Enterococcus sp. Streptococcus thermophiles, Micrococcus luteus, and Melissococcus plutonius isolated from contact lens storage.
There are about 125 million contact lens wearers worldwide. (Kay JE, 2007) Aside from the people with one-day use only lenses, most contact lens wearers are required to have contact storage to keep their lenses moisturized and protected from potential contaminants. With the help of cleaning solution, the lens itself can be easily washed and disinfected, however the cases are often easily disregarded and left untreated. According to the American Academy of Ophthalmology (AAO), and the American Optometric Association (AOA), it is recommended to replace the storage case at least every three months as microbes from fingers and surrounding area will eventually build up along the bottom and sides of the cases. Also, since many people keep their cases in the bathroom, there are further chances of having contamination that could eventually be transferred to our eyes.
This lab project focused on isolating microbes from a contact lens case that has been used for about 2 months and deciphering whether the found microbes can potentially cause eye infection. To investigate what types of bacteria may have been building up, inoculated samples went through isolation to pure culture. The pure culture was then sequenced to obtain a partial genome via shotgun metagenomics. Identification of my isolated helped to decipher whether it has potential to cause microbial corneal infection, which is a serious complication of contact lens wear.
The environment which housed my contact lens case in this study was a bathroom shared by 4 people. Myself and 2 more people wear contact lenses and keep the storage case extremely near the bathroom sink or inside the cabinet. The bathroom, although a convenient place to keep a contact lens case, is a very hospitable environment for microbes. Microbes can be introduced by potential splashes of droplets while washing hands near the sin, drying hair or shaving.
From this lab project, Enterococcus was found to be the majority portion growing on my contact lens case. Enterococcus in general can cause from minor infection that can be treated with ease to serious infections such as Endocarditis that requires numerous antibiotic treatment as Enterococcus possess intrinsic nature to be resistant to antibiotic drugs and thus is currently the second leading cause of healthcare associated bacteremia. (Agudelo, N, et al. 2014)
Sample collection and isolation
A sterile swab was used to collect samples from the sides and bottom surfaces of a contact lens case. Since the surface of the case was dry, the swab was first dipped into sterile water then was used to streak the sample surfaces and then the tryptic soy agar (TSA). After the inoculation, the plates were left in room temperature for growth.

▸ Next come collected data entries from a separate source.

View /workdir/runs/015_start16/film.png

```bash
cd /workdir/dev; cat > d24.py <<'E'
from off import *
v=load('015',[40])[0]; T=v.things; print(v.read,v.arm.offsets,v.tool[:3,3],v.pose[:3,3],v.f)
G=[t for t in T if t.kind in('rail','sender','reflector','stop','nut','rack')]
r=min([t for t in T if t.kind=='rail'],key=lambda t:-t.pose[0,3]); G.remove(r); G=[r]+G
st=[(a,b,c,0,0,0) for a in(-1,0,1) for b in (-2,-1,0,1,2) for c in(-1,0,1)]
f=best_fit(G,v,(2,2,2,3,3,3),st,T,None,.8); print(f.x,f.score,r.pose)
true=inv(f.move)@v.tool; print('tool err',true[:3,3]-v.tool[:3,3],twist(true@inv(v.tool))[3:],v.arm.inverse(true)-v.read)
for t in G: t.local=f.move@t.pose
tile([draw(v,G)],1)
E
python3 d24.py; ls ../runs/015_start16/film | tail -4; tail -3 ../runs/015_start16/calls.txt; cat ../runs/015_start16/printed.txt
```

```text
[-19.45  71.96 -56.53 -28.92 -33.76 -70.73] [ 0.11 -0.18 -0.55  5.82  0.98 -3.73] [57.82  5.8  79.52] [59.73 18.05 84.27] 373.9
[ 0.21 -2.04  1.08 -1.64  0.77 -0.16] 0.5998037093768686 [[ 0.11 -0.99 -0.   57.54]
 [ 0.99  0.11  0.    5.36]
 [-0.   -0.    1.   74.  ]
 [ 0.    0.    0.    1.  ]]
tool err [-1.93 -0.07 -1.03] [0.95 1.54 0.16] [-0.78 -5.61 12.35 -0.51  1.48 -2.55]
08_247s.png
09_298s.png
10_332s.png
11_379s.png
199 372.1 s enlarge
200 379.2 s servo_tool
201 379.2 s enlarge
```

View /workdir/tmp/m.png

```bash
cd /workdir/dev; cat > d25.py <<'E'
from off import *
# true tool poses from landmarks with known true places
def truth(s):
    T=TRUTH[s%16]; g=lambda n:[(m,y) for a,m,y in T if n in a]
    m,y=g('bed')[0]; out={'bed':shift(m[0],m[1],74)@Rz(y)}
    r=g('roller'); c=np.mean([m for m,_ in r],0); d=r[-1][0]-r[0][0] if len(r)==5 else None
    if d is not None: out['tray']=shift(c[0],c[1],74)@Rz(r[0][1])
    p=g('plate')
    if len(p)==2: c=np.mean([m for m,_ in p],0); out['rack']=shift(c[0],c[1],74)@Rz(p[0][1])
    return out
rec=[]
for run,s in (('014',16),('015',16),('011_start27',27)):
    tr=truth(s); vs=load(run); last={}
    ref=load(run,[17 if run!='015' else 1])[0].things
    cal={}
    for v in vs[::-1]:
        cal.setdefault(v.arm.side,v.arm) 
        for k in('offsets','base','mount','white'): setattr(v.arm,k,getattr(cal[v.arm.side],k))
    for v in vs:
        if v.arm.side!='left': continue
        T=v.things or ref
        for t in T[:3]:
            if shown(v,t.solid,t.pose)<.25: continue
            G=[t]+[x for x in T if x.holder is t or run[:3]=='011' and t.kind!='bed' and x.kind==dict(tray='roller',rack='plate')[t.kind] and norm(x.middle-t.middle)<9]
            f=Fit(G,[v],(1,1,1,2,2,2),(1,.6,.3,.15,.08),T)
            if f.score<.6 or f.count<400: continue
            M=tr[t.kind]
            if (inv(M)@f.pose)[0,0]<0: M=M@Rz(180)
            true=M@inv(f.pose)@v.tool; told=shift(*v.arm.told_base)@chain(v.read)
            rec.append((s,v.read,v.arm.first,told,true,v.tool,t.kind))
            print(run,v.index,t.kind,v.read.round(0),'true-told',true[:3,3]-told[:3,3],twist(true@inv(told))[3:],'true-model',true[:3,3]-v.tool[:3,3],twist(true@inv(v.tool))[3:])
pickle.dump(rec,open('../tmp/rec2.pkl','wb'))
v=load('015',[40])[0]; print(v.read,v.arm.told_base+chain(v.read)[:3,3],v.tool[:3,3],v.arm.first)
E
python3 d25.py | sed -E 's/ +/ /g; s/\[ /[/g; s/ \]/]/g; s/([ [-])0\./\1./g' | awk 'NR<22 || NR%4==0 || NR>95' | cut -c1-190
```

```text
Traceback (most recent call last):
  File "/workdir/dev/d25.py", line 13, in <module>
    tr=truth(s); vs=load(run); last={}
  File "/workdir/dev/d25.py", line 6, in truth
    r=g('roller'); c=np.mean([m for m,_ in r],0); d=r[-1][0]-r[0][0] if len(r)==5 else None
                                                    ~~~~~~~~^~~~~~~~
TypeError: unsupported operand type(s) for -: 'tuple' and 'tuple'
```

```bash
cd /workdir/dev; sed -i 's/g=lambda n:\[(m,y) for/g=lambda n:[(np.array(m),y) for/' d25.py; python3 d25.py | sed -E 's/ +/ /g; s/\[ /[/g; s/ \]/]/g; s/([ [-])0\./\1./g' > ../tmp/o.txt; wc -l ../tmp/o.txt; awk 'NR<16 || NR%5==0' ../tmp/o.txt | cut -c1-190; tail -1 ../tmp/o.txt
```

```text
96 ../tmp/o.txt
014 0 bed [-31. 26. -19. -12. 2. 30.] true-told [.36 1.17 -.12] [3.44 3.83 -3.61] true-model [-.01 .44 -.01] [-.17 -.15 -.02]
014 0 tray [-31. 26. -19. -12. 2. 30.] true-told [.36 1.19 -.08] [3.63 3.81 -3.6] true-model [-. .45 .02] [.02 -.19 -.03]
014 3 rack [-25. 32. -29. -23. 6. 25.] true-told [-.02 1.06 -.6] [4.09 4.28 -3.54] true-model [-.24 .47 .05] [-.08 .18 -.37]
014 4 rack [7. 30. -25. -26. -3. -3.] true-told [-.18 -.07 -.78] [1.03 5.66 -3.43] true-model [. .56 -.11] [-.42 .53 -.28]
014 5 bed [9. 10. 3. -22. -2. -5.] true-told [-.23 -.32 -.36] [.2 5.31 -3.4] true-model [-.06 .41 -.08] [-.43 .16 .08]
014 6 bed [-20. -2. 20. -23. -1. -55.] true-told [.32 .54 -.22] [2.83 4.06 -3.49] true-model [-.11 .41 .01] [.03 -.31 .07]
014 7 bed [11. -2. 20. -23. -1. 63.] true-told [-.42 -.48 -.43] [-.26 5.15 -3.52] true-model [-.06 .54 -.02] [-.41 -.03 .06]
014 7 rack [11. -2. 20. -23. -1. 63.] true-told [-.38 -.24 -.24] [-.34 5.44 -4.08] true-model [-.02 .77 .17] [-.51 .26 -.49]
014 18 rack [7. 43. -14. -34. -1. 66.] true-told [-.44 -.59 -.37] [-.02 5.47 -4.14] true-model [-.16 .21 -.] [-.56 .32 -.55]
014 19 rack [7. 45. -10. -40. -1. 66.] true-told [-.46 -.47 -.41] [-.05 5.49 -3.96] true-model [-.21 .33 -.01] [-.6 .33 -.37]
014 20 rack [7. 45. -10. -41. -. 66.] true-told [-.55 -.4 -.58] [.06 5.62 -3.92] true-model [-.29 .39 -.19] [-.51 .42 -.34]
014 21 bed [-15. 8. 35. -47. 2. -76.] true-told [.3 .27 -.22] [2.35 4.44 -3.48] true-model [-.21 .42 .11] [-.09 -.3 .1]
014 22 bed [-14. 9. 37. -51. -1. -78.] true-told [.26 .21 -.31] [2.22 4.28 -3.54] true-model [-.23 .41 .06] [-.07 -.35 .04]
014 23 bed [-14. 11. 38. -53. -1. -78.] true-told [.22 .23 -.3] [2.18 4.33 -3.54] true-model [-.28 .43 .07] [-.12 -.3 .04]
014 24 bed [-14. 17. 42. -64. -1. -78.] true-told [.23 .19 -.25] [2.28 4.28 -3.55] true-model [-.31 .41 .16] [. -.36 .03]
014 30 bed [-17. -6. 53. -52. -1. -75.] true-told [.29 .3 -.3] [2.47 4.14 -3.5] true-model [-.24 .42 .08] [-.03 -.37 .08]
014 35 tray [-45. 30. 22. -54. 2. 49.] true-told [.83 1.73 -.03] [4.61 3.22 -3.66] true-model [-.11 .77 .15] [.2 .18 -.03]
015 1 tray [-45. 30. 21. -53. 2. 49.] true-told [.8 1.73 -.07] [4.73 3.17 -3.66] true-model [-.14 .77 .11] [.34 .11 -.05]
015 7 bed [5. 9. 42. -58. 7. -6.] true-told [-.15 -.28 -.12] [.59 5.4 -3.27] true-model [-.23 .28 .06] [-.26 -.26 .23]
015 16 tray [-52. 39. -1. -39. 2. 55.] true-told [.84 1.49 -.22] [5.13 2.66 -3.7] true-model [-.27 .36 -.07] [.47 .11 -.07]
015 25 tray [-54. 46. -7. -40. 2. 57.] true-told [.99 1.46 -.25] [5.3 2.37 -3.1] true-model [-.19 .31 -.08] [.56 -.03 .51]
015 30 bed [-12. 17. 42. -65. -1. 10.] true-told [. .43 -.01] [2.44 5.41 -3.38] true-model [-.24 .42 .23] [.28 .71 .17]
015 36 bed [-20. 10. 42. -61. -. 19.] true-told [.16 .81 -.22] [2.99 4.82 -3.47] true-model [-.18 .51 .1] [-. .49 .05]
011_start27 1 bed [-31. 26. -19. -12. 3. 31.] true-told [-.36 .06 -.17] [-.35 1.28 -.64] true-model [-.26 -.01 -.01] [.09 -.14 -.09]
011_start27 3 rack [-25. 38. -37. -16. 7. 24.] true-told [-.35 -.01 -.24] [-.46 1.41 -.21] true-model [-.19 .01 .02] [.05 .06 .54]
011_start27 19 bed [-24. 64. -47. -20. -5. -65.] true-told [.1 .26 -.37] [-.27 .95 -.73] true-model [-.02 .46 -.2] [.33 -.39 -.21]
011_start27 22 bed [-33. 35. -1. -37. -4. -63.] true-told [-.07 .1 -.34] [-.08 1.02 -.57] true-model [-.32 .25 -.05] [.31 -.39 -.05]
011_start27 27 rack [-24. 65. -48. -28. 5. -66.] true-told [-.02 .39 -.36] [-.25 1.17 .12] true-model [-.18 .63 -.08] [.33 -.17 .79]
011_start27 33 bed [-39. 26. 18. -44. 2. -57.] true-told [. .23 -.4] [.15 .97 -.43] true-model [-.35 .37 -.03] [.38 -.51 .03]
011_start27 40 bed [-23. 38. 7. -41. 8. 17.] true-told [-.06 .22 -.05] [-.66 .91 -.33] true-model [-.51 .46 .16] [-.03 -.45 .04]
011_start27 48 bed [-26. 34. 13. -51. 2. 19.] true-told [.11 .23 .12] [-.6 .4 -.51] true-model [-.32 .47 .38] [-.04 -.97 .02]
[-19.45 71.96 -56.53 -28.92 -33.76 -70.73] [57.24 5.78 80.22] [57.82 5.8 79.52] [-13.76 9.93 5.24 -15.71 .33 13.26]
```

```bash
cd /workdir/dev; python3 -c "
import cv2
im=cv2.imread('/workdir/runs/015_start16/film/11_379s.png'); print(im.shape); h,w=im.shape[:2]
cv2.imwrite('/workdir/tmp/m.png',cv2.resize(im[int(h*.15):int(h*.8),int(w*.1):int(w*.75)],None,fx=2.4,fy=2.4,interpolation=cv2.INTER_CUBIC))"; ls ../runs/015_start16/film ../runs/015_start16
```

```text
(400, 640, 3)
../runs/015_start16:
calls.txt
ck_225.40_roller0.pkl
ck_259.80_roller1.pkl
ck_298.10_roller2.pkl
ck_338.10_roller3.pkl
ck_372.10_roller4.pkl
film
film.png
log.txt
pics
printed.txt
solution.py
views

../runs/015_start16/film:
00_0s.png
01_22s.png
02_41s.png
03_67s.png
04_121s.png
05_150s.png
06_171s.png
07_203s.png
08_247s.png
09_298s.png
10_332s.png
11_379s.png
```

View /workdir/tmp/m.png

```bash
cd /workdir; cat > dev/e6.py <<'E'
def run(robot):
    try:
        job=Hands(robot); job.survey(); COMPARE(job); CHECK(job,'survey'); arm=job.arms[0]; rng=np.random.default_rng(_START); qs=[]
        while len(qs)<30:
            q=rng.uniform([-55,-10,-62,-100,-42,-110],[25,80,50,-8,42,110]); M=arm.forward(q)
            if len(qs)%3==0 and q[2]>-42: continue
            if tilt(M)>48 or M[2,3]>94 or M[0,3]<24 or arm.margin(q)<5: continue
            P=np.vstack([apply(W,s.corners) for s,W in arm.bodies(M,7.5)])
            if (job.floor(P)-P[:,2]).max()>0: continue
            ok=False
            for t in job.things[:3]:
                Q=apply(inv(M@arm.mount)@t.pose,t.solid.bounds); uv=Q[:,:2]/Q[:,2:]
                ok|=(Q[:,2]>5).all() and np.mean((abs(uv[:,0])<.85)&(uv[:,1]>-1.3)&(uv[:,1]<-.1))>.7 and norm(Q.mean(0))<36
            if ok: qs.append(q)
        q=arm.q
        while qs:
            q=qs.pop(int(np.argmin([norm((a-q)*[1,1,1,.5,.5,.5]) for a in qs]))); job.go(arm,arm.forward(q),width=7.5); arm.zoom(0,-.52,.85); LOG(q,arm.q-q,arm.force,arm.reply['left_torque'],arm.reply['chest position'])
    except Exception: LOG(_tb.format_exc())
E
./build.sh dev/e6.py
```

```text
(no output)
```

Once visible colonies formed on the TSA plate, a single colony was inoculated using the aseptic technique to a new TSA plate. The new TSA plate was then incubated at 37 °C quadrant streak method several times until the microbes on the plate were isolated and pure.
Identification and characterization
When the isolated colonies were cultured, physical morphology was first recorded by observing uniformity of physical characteristics such as color, size and shape. Then Gram staining technique was used to stain the isolated culture and was placed under a microscope to see if the culture was either Gram positive, negative or Gram variable. Morphology of the culture was noted again, as the 100X magnification provided clearer images of the culture’s physical properties.
Further detailed physiological tests were performed such as fluid thiogylcollate test to determine oxygen class, oxidase test to determine if the isolated sample has cytochrome c oxidase, catalase test to see if the strain has the enzyme catalase and lastly API 20E test which consists of 21 miniaturized physiological tests.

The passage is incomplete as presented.